Source: Investec, Bloomberg
Commoditiy Price Weekly Change 50day-Ave 100day-Ave 200day-Ave
Brent ($/b) 71.27 -1.88 93.31 93.71 78.93
US WTI ($/b) 68.01 -1.22 89.83 88.46 74.28
ICE Gasoil ($/MT) 947.75 40.50 1,068.85 1,096.74 887.98
Jet CIF NWE ($/MT) 967.62 23.95 1,151.56 1,241.45 979.76

Brent traded close to 70 \$/b last week and the market appears increasingly confident that oil will continue to flow out of the Persian Gulf.

Although many operators remain wary of the Strait, some of those who are prepared to use it are carrying out multiple shuttle runs in and out of the Gulf, moving crude to tankers waiting on the other side. This is enabling substantial volumes of crude to move through the Strait in addition to the more typical flows to final destinations. Talks between the US and Iran have also been paused due to the funeral of Iran’s Ayatollah and while that continues there appears to be a limited near-term risk of a further flare-up in hostilities.

Over the weekend, OPEC+ agreed to increase output. The seven countries that agreed to additional voluntary cuts have announced another small monthly increase, as they have done over the last few months. These increases were less relevant while output was constrained, but as oil flows more freely again, their cumulative effect becomes more important. More significantly, while prices remain relatively high, some OPEC+ members, particularly Iraq, are likely to be focused on making up for lost revenue, which could make it harder for Saudi Arabia to maintain discipline. As a consequence, the oil market may experience further downward pressure.

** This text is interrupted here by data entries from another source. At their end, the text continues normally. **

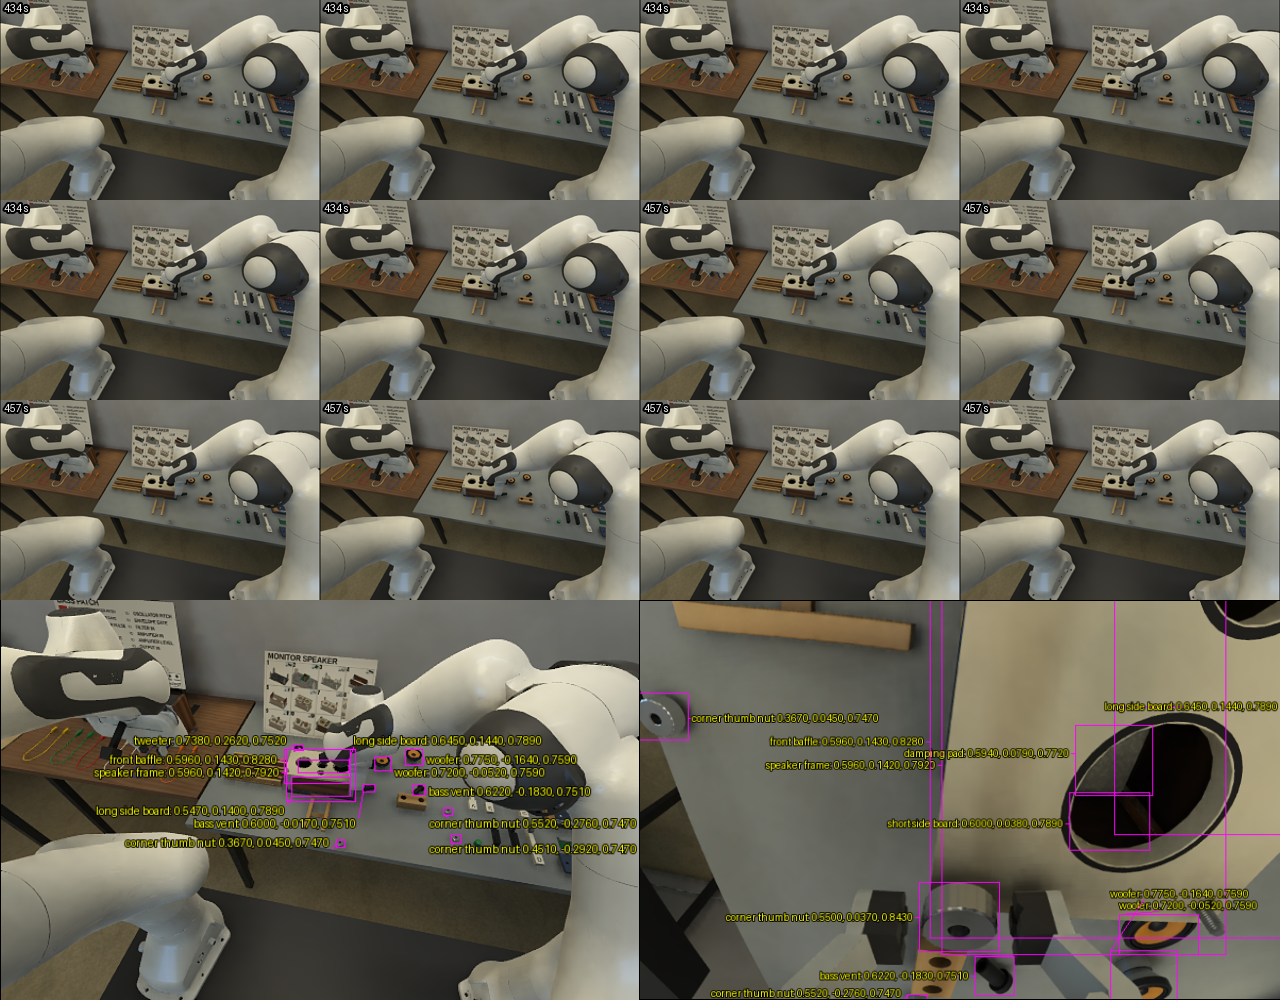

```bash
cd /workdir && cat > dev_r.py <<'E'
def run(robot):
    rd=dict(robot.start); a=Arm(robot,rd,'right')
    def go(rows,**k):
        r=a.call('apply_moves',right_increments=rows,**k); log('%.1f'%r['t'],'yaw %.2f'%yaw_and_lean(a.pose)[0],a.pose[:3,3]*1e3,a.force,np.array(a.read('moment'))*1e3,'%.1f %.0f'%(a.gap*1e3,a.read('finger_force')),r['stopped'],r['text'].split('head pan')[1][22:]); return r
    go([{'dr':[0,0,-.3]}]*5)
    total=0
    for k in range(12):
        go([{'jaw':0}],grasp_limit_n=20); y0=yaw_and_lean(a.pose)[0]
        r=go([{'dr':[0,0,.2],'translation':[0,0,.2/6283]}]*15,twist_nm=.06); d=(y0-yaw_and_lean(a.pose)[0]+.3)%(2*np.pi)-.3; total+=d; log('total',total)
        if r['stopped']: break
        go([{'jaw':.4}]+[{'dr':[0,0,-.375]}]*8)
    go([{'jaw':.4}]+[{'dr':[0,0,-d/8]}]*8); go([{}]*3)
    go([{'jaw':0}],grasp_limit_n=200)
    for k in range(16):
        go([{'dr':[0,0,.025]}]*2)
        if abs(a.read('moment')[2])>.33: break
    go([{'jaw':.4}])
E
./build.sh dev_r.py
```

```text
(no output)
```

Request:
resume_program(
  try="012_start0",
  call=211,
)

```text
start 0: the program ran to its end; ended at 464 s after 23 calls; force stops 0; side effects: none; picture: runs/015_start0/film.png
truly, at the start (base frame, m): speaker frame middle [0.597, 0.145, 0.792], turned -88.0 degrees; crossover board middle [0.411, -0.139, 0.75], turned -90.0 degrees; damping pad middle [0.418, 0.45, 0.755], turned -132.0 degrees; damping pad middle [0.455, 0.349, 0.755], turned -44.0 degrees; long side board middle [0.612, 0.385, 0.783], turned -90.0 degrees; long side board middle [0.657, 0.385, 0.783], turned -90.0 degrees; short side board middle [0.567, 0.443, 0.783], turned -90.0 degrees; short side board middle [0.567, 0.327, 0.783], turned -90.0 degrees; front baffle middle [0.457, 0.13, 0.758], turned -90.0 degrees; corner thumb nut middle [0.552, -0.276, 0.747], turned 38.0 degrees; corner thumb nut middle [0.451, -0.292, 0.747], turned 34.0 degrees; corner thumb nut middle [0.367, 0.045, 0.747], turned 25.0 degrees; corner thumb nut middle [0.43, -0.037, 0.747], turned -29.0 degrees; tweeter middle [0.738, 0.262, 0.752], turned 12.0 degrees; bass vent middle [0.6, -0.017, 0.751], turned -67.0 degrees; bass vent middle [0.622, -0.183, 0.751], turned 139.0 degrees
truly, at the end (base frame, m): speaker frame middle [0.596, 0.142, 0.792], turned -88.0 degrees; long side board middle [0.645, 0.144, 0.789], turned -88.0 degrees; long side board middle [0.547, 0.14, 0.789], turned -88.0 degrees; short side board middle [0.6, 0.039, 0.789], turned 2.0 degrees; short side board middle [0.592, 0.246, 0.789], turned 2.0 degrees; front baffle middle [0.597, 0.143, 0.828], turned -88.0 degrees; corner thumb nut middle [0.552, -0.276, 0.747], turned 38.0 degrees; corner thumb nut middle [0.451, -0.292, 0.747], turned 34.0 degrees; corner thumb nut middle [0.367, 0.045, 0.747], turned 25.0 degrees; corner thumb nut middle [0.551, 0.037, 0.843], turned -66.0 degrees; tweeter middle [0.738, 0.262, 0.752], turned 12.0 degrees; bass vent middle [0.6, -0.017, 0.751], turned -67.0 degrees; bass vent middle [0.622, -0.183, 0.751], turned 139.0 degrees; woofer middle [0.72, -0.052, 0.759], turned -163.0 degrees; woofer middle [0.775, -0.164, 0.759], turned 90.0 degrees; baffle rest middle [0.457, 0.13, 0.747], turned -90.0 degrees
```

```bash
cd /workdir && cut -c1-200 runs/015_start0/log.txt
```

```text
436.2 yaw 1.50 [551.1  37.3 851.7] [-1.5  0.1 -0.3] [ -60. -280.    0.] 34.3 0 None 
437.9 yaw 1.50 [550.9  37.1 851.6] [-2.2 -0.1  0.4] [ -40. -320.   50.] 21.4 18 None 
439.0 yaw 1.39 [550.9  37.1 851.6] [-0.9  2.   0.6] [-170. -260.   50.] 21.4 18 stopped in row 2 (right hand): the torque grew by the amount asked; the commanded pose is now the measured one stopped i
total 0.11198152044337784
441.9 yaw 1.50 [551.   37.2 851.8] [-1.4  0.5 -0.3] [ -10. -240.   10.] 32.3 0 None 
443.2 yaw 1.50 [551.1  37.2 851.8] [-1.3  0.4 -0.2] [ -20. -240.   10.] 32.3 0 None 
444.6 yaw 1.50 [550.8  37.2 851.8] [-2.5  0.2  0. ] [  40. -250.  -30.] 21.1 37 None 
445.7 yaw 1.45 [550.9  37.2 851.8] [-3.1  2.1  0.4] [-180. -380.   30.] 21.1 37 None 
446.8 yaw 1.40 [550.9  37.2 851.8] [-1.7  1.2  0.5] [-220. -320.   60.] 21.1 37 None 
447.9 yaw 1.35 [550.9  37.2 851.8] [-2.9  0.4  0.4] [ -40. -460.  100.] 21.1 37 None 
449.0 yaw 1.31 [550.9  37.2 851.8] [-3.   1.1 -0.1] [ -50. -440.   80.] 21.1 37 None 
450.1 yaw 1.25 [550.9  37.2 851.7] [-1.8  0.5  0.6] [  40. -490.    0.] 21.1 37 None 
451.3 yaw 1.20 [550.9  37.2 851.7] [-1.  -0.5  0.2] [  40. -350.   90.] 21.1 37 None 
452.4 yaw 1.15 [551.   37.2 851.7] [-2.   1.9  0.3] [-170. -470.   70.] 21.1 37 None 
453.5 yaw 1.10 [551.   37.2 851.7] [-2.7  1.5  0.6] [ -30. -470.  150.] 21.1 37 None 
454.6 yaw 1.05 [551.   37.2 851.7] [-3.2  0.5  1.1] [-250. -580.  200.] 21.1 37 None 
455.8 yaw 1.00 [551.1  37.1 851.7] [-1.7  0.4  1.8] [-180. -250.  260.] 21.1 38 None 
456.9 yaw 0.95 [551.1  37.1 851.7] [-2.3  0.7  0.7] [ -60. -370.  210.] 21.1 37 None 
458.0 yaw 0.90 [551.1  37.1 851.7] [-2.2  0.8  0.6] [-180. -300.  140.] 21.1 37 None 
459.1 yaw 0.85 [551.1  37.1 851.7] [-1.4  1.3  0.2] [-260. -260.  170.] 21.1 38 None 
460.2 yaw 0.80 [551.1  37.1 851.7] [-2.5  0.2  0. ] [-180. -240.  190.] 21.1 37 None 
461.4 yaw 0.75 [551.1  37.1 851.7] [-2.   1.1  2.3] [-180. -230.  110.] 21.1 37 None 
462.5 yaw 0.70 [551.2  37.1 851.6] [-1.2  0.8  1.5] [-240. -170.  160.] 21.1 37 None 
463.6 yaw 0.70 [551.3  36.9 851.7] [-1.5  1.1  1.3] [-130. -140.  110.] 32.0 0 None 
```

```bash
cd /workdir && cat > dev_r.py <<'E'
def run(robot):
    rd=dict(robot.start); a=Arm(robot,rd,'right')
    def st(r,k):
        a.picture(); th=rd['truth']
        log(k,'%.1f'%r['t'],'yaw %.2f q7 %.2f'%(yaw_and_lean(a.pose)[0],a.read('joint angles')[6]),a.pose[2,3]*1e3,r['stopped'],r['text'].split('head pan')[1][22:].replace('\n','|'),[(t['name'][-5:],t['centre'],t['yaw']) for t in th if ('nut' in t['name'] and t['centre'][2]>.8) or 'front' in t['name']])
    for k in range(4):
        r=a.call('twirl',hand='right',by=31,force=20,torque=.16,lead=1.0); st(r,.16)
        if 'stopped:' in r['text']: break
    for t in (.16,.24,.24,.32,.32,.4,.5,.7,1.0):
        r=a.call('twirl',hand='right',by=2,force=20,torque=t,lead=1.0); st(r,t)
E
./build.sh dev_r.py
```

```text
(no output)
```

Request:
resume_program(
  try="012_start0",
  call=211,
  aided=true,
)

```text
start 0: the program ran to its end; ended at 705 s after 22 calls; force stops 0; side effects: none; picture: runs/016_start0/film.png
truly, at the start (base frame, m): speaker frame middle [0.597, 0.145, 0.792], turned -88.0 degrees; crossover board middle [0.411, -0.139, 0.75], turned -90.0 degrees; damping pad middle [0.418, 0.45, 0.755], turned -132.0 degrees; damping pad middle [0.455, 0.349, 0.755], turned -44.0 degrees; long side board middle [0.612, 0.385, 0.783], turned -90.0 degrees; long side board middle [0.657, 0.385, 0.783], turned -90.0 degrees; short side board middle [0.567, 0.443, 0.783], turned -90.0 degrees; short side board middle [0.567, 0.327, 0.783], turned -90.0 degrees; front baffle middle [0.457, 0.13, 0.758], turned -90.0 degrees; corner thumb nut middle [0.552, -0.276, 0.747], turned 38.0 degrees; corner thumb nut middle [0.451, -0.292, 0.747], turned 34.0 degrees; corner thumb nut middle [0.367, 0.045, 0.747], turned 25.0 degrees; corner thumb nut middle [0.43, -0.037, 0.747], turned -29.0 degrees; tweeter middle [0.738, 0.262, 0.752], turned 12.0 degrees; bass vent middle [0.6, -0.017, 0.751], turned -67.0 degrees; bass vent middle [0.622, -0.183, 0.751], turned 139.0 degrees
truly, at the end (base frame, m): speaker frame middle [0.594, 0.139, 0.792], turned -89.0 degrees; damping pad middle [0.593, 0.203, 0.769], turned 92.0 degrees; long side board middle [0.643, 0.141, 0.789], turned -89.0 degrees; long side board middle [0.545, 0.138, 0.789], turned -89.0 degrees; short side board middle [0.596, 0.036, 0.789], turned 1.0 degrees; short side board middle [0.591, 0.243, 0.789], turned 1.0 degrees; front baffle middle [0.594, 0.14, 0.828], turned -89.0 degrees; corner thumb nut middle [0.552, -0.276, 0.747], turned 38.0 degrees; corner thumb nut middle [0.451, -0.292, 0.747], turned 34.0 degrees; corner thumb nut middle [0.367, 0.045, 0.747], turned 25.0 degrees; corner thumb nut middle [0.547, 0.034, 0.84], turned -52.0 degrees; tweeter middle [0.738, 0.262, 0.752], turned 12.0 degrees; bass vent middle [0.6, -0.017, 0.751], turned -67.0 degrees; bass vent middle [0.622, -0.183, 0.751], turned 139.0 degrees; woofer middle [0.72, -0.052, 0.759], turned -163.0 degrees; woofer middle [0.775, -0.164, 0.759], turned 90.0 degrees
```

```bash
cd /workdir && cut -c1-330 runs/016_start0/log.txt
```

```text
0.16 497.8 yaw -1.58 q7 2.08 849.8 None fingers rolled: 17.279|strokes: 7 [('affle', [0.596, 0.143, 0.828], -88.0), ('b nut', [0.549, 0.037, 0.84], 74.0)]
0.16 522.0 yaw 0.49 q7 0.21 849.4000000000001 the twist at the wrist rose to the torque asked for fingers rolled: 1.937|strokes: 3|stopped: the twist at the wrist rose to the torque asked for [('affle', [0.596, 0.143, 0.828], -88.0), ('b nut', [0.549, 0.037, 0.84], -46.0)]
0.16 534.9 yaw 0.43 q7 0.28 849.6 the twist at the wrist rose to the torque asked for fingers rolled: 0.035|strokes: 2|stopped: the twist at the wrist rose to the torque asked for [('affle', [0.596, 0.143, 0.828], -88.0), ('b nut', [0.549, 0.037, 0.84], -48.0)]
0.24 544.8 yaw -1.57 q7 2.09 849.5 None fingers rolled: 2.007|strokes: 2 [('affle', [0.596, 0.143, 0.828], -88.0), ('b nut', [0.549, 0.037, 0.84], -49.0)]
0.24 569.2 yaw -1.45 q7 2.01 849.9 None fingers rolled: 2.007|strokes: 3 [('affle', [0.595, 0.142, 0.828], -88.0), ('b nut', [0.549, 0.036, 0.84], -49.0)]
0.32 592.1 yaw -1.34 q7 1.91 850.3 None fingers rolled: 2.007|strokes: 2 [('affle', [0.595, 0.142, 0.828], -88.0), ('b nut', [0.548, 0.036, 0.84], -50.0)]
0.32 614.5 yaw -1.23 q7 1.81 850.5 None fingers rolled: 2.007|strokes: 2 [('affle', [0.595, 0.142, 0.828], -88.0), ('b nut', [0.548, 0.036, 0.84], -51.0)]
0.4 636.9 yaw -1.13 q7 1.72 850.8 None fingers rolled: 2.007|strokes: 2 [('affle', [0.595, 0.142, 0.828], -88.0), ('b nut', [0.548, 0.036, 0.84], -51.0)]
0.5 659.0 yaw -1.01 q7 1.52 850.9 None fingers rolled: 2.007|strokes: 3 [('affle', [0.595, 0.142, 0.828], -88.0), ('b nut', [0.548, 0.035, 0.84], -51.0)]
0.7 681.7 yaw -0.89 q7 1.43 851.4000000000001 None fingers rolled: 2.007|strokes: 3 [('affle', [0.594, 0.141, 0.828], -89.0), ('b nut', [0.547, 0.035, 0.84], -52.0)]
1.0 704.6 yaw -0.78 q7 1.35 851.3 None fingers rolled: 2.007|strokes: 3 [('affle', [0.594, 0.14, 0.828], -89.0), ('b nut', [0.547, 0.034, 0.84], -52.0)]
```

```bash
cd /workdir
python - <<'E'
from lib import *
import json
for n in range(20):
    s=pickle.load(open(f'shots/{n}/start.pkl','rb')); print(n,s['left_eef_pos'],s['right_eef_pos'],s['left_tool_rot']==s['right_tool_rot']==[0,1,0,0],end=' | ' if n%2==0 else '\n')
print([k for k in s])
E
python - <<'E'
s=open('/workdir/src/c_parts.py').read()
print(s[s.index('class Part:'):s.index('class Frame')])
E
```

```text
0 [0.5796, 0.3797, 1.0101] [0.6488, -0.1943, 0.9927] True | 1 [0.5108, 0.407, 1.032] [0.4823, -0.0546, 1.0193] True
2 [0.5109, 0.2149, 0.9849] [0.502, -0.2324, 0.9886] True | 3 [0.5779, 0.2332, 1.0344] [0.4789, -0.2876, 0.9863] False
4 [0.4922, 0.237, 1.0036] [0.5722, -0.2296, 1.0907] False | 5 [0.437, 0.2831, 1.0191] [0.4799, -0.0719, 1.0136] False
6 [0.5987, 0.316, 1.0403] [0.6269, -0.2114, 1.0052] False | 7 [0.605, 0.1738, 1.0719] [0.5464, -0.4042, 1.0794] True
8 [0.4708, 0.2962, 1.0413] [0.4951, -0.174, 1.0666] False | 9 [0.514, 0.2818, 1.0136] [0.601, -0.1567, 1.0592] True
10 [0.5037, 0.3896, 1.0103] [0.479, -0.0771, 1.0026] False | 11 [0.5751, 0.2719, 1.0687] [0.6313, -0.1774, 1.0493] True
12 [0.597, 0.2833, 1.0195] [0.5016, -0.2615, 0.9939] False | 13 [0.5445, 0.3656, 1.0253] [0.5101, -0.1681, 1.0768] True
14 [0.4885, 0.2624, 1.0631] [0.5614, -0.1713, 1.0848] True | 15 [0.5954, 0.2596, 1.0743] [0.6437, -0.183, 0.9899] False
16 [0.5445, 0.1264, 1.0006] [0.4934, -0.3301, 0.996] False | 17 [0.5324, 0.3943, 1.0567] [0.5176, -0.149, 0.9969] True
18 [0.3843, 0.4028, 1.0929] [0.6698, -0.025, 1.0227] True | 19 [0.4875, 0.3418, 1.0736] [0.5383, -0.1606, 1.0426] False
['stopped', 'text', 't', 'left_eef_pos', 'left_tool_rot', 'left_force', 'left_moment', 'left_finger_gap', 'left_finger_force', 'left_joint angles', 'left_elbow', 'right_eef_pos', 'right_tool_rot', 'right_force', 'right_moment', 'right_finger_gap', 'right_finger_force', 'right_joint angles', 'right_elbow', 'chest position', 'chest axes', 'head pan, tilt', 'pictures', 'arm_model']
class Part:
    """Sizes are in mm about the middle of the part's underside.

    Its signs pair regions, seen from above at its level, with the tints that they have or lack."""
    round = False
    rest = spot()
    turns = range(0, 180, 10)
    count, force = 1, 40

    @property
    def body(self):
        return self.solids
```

Conditions have been more difficult for middle distillates, such as diesel, where the benefit of falling crude oil prices has been more than offset by increasing challenges for the Russian refining industry following Ukrainian strikes. Russia is usually a significant exporter of refined products such as diesel, but the disruption has become severe enough that it may now need to import some products. Consequently, diesel and jet fuel prices have been rising and remain well above pre-war levels, even six months or a year forward on the curve.